In Holzhäusern, egal ob in Massivholz-, Blockbohlen- Brettstapel-, Holzrahmen- oder Holztafelbauweise, in Lehmhäusern oder in Häusern aus Strohballen oder anderen, alten oder modernen Ökobauweisen gilt überall die gleiche Regel: Unkontrolliert vorhandenes Wasser ist nahezu vernichtend für die betroffenen Bauteile, manchmal für das gesamte Gebäude.
 

Organische Materialien schimmeln deutlich schneller und stärker als mineralische Baustoffe. Trocknungsmaßnahmen sind meist zu schwach, zu wenig umfassend, zu wenig zielgerichtet oder schlicht ungeeignet, um die Feuchte schnell genug von den Oberflächen zu entfernen, als dass Schimmelbefall verhindert werden könnte. Der oberflächliche Schimmelbefall wächst gerne in die Tiefe und natürlich in alle vorhandenen Ritzen und Spalten.
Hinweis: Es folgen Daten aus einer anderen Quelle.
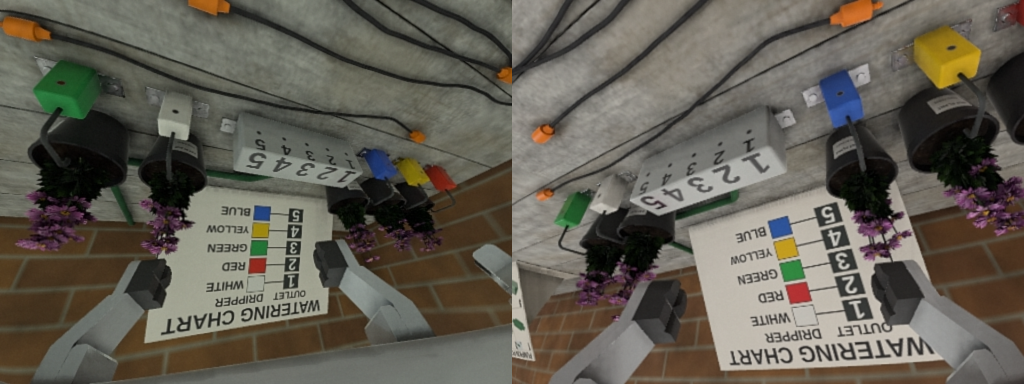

Bei feuchtem Holz können sich Holz zerstörende Pilze entwickeln, die mittel- und langfristig die Statik eines ganzen Gebäudes beeinträchtigen können, wenn sie längere Zeit unentdeckt bleiben.

 

In Holzhäusern muss deswegen die Feuchte restlos abgetrocknet, sowie jeglicher Pilzbefall entdeckt und entfernt werden, wenn das Haus künftig sicher und schadensfrei bewohnt werden soll.

 

Für geschädigte Häuser ist auch zu bedenken, dass die allermeisten Versicherungen keine Schäden durch Holz zerstörende Pilze bezahlen, so dass es essenziell ist, bei einem Schaden ALLES Mögliche zu tun, damit der Schaden restlos behoben ist. Bei einem Folgeschaden mit Schimmel- und vor allem Holzzerstörerbefall kann es sonst leicht passieren, dass die Versicherung nichts zahlt mit Verweis auf einen Altschaden!